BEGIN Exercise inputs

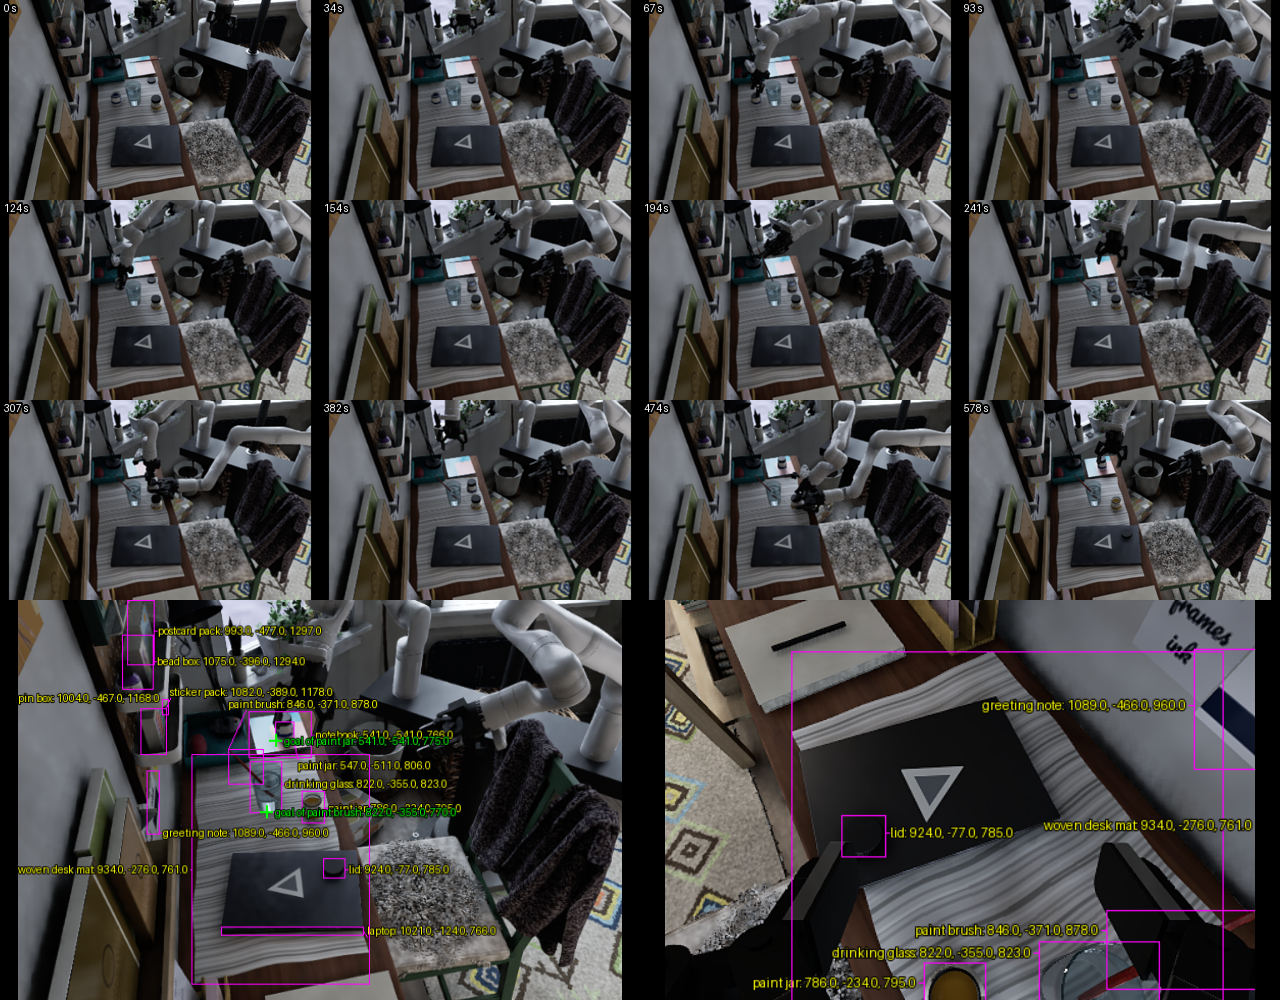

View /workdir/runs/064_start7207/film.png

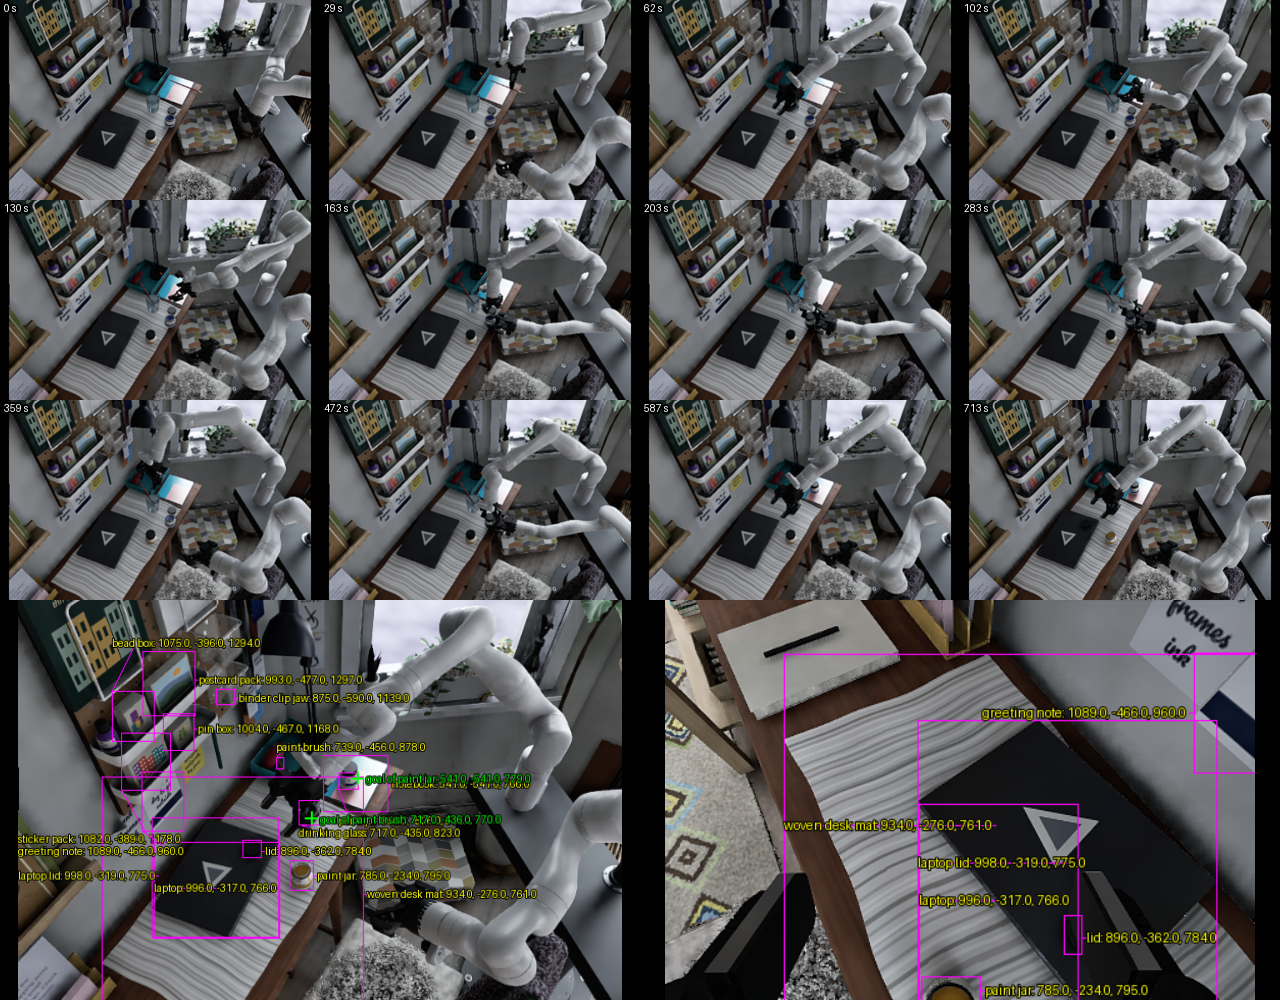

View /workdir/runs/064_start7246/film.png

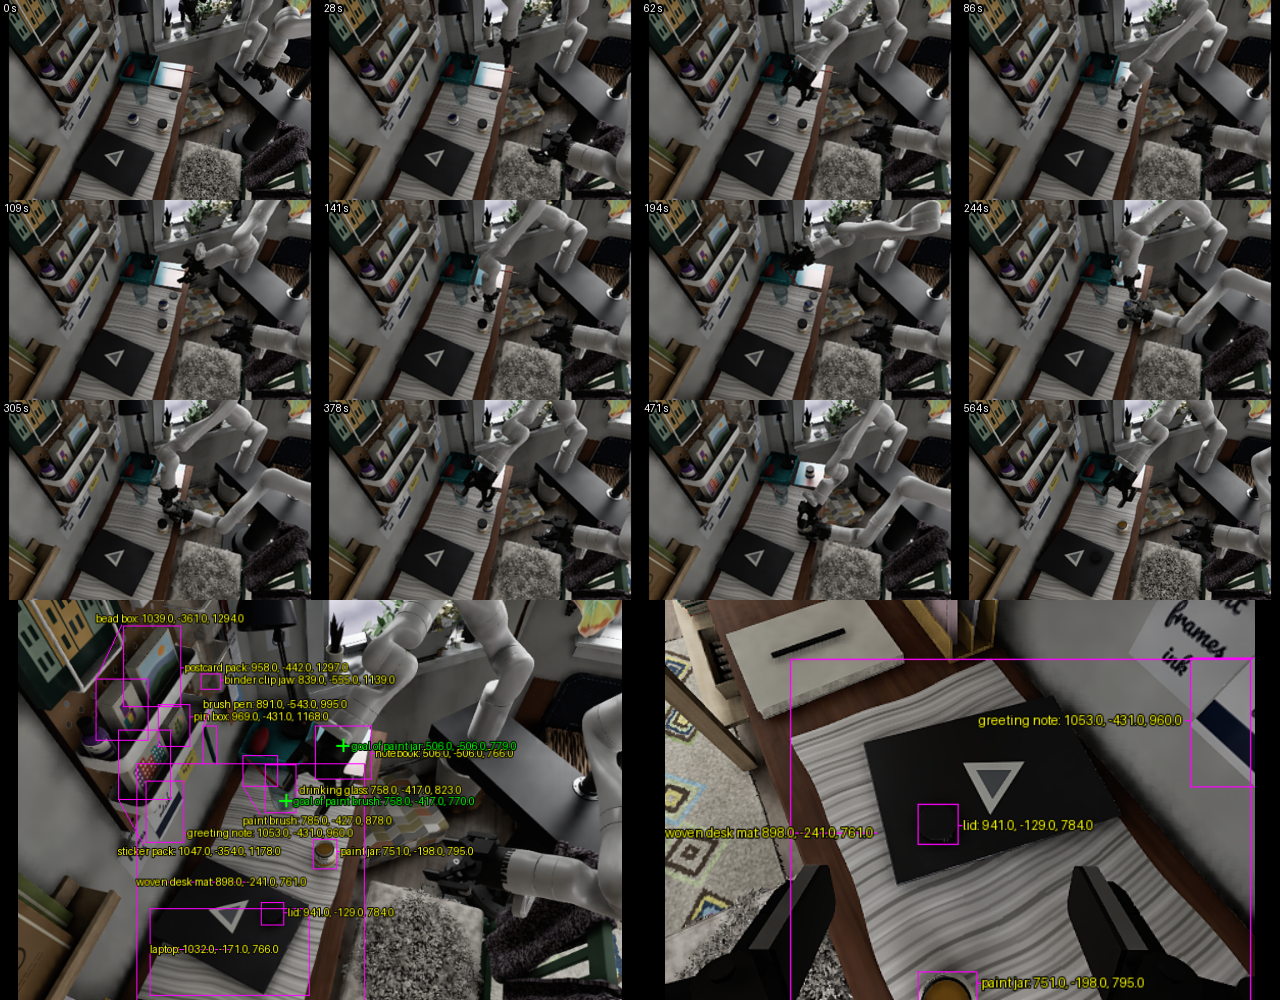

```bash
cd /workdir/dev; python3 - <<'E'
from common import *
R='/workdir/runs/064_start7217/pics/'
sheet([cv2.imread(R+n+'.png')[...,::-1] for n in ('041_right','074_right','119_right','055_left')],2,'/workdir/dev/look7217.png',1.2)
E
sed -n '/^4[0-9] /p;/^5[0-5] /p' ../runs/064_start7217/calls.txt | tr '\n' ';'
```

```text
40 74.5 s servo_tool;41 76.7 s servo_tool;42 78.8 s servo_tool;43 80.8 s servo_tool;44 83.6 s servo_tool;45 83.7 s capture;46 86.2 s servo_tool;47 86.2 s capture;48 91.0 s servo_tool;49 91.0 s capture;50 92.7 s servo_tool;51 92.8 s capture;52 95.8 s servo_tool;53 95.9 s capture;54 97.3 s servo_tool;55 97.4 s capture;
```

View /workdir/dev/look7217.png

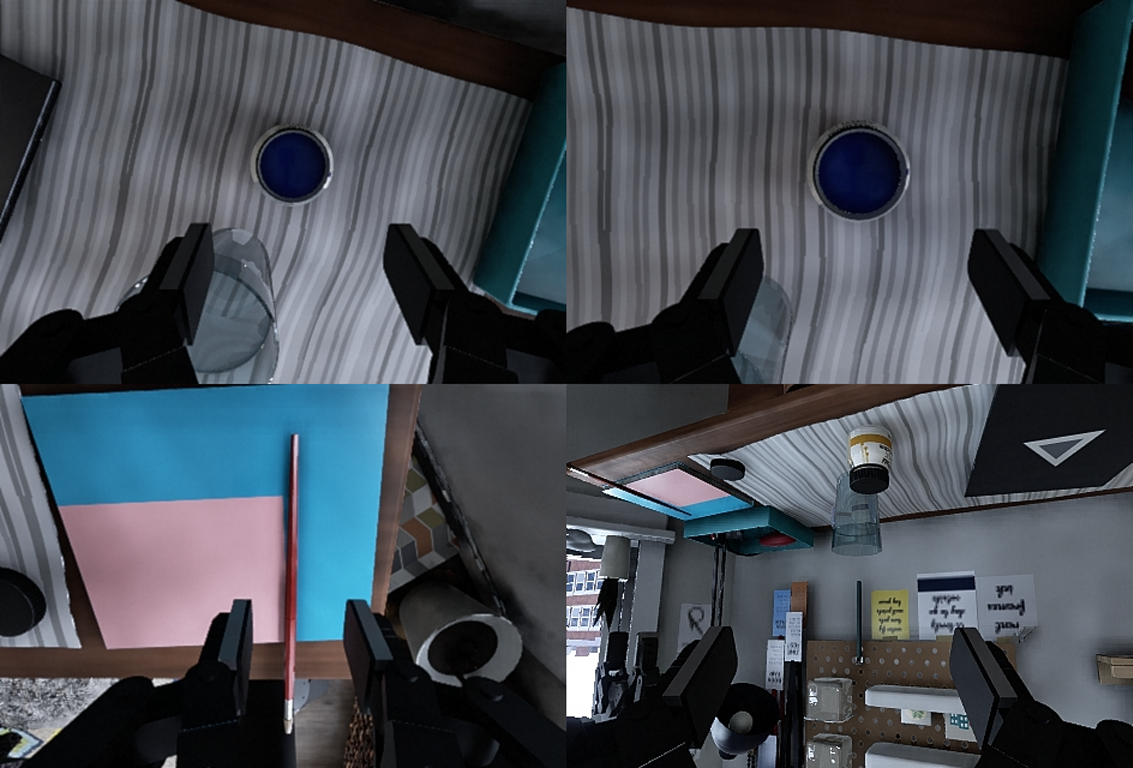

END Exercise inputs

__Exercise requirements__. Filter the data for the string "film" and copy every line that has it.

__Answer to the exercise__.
View /workdir/runs/064_start7207/film.png
View /workdir/runs/064_start7246/film.png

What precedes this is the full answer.